Kallithea Palais des Sports
- Interactive map of Kallithea Palais des Sports
- Location: Faliraki, Rhodes, Greece
- Capacity: Basketball & Volleyball: 3,400
- Surface: Parquet

Construction
- Opened: 2014
- Renovated: 2019, 2024
- Expanded: 2018, 2024

Tenants
- AE Kallitheas Rodou Kolossos (2019–present)

= Kallithea Palais des Sports =

Arena in Greece

Kallithea Palais des Sports (Greek: Παλέ ντε Σπορ Καλλιθέας), is an indoor sporting arena that is located on the Greek island of Rhodes, in Faliraki, some 13 km away from Rhodes, Greece. The arena is mainly used to host basketball and volleyball games. The seating capacity of the arena is 3,400 people.

==History==
Kallithea Palais des Sports hosted the Final Four of the 2018 Greek Volleyball Cup.
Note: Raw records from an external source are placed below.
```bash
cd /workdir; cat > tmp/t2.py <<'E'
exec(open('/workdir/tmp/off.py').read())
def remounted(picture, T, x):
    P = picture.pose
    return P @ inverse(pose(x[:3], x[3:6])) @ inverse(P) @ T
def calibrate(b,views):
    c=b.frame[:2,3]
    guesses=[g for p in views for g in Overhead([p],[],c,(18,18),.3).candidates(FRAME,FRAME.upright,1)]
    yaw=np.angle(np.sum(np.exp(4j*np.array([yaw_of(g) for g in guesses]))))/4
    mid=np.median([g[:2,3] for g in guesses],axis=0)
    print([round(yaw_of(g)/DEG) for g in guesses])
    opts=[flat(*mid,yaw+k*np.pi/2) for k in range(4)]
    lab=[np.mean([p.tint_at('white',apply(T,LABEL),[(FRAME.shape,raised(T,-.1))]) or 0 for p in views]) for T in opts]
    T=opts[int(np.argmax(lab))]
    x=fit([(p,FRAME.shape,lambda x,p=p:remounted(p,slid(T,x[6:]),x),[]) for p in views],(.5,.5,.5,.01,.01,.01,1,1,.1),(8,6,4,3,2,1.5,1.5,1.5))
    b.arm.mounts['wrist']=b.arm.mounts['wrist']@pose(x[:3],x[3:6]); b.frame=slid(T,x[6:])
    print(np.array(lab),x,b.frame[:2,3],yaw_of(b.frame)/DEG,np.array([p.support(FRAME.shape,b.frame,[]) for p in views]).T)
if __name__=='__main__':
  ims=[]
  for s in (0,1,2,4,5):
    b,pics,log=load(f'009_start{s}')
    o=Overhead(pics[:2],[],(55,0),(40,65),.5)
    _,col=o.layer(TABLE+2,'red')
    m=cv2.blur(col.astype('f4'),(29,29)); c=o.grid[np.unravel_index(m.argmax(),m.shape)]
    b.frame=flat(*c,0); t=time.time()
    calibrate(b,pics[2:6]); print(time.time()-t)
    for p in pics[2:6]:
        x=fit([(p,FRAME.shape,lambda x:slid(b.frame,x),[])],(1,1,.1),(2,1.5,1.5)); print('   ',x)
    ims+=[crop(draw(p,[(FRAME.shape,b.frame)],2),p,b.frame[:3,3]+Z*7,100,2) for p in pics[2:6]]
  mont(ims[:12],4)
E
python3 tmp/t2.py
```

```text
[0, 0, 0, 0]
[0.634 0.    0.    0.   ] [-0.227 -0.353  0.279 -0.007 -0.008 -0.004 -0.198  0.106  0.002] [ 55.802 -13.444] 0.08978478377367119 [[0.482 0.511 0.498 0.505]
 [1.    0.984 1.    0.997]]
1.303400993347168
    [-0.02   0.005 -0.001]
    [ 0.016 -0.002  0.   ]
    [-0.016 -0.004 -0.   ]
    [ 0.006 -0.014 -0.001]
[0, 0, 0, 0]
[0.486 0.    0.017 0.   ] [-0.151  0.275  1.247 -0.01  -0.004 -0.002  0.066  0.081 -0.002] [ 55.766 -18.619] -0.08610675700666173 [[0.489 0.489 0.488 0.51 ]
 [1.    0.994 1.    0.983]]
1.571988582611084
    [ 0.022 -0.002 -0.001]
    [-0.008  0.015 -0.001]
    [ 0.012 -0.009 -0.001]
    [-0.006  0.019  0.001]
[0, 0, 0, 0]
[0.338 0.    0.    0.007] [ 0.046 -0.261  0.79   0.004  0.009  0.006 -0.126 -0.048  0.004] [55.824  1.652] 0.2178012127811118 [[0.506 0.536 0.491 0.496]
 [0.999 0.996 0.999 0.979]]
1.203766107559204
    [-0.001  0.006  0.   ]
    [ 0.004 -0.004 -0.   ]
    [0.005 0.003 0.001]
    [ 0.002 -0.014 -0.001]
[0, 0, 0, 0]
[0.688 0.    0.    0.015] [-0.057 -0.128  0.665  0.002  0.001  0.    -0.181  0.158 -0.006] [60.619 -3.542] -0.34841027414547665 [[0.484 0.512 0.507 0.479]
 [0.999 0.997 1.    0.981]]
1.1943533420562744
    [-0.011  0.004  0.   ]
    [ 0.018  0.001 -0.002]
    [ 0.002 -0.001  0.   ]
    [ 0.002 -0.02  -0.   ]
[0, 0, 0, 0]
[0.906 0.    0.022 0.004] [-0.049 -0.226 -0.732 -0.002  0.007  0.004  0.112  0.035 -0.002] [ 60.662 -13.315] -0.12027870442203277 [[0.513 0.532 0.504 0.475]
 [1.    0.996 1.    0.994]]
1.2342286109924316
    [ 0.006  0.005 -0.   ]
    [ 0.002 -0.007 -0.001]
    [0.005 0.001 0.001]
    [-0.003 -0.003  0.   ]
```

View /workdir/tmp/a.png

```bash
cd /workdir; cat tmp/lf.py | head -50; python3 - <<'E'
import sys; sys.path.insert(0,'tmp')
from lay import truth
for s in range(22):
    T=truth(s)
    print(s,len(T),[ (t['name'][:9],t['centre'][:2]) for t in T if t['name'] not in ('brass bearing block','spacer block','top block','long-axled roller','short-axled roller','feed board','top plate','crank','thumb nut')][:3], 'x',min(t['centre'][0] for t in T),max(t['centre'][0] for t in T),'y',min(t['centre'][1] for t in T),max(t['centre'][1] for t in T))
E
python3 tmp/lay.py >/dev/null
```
The Greek basketball club, AE Kallitheas Rodou, has used the arena to host its home games. Kallithea Palais des Sports became the home arena of the Greek professional basketball team Kolossos, of the Greek Basket League, prior to the 2019–20 season.

When the arena opened in 2014, its original seating capacity was 820 people. In 2018, the arena's seating capacity was expanded to 1,400 people with permanent tier seating, and 2,000 with temporary tier seating. The arena's seating capacity was then further expanded to 3,400 people in 2024, so that Kolossos Rodou could play home games in the European secondary level competition, the FIBA Champions League.